President Weighs In on Data From Genes

The New York Times


from February 25, 2016

President Obama on Thursday waded into the complex and high-stakes debate over whether patients own their genetic information, saying that he believes that his tissues and any discoveries that stem from his DNA belong to him.

“I would like to think that if somebody does a test on me or my genes, that that’s mine, but that’s not always how we define these issues,” Mr. Obama said during a White House forum on a major biomedical research initiative he began last year.

 

Content ID and the Rise of the Machines

Electronic Frontier Foundation


from February 26, 2016

In 2007, Google built Content ID, a technology that lets rightsholders submit large databases of video and audio fingerprints and have YouTube continually scan new uploads for potential matches to those fingerprints. Since then, a handful of other user-generated content platforms have implemented copyright bots of their own that scan uploads for potential matches.
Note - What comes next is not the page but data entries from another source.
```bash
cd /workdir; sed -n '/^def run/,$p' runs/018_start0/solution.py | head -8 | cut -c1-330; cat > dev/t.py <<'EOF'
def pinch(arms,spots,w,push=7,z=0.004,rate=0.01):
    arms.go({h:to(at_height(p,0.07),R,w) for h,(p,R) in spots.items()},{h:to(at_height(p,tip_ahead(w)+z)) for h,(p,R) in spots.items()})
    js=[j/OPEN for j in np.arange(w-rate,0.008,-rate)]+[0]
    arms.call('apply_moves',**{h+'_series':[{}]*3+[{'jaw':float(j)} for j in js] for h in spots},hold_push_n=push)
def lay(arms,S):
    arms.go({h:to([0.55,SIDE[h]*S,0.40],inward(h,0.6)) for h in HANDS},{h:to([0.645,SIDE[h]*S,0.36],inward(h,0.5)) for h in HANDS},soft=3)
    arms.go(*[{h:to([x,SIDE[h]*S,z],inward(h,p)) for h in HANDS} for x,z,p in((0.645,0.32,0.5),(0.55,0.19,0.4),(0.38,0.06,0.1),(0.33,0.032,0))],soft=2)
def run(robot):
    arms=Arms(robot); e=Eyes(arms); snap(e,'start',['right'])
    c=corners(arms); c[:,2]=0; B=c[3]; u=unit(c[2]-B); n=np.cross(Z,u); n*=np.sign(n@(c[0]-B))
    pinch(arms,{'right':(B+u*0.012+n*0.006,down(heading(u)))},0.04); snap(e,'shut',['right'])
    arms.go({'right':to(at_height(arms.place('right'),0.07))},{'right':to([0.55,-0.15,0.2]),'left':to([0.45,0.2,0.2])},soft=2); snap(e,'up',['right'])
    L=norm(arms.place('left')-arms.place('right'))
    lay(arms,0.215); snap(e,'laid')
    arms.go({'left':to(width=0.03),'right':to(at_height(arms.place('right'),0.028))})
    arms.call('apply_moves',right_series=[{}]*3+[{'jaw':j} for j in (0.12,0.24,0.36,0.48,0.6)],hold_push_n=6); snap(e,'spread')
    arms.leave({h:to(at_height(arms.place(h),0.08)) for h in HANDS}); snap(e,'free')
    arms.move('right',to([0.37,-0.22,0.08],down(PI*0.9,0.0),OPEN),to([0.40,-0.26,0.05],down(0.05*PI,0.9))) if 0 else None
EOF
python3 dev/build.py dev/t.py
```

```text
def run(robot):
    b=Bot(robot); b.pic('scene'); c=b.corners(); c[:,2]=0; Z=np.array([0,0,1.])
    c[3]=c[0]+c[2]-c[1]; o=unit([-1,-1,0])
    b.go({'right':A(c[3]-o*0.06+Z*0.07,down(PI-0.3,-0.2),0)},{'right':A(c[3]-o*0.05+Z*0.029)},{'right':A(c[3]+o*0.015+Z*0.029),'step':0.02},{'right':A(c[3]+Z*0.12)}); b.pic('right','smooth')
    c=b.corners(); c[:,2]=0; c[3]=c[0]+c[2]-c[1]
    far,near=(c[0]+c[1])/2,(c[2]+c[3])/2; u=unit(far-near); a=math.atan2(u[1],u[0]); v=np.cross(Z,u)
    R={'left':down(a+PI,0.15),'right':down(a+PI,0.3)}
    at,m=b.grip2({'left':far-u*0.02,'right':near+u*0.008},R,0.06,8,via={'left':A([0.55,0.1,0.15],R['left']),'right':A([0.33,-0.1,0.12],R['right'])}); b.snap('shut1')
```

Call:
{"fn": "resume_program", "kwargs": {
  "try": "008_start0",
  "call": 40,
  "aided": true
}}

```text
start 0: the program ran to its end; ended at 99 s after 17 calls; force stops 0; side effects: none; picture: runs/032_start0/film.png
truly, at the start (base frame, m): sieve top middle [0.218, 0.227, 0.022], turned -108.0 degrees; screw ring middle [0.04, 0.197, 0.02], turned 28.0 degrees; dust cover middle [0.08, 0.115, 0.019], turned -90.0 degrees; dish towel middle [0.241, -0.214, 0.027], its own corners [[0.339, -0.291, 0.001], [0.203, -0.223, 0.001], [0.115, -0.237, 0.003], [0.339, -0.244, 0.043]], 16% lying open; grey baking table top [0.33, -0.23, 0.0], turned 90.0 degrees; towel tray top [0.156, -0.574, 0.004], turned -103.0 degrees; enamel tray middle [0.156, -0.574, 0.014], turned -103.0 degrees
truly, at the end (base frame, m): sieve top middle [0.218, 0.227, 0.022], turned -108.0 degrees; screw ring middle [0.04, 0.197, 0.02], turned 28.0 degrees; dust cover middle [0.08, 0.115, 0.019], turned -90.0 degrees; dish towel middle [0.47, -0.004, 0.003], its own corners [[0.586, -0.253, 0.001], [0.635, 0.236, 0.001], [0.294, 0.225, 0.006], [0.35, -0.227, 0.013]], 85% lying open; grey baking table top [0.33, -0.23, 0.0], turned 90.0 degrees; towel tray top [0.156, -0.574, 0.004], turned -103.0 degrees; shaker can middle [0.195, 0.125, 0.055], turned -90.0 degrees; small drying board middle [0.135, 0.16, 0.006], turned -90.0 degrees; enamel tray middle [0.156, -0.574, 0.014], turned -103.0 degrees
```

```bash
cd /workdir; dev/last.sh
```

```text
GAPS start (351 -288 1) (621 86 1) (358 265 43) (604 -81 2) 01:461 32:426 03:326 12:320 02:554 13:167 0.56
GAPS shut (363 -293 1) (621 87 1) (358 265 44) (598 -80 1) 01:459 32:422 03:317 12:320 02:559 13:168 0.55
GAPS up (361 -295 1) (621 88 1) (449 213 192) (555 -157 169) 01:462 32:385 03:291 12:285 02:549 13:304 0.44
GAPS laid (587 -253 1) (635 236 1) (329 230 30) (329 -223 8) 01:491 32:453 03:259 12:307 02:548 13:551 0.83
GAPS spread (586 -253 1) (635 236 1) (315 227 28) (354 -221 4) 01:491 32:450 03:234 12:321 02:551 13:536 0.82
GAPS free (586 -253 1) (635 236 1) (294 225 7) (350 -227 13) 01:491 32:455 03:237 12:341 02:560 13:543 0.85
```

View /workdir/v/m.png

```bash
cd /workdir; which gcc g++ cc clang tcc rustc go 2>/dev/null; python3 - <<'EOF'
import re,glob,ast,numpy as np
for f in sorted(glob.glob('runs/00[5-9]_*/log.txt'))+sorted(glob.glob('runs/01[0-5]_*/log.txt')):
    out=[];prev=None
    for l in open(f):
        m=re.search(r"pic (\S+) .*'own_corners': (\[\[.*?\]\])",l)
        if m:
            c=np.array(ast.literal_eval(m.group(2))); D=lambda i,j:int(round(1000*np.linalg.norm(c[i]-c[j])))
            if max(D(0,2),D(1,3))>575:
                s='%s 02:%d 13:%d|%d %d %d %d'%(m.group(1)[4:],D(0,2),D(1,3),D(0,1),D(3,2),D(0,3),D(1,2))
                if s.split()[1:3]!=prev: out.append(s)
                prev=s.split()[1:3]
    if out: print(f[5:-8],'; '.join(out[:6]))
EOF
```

Platforms have no obligation to seek out and block infringing content, and such an obligation would entrench existing providers by stifling new platforms before they could achieve popularity. But if a large platform decides it’s in its interests to evaluate every item of user material for potential infringement, the process probably must be automated—at least in part. The problem comes when humans fall out of the picture. Machines are good at many things—making the final determination on your rights isn’t one of them.

 

How LIGO and ‘Physical Review Letters’ worked together to publish the paper of a lifetime

Inside Higher Ed


from February 24, 2016

On Sept. 9, 2015, scientists decided where they would publish evidence for gravitational waves. Five days later, they made the discovery.

 

Driverless Cars Brave Mean City Streets

Inside Science


from February 23, 2016

Cars without drivers face two different worlds: well-spaced highway or suburban roads, and narrow city streets.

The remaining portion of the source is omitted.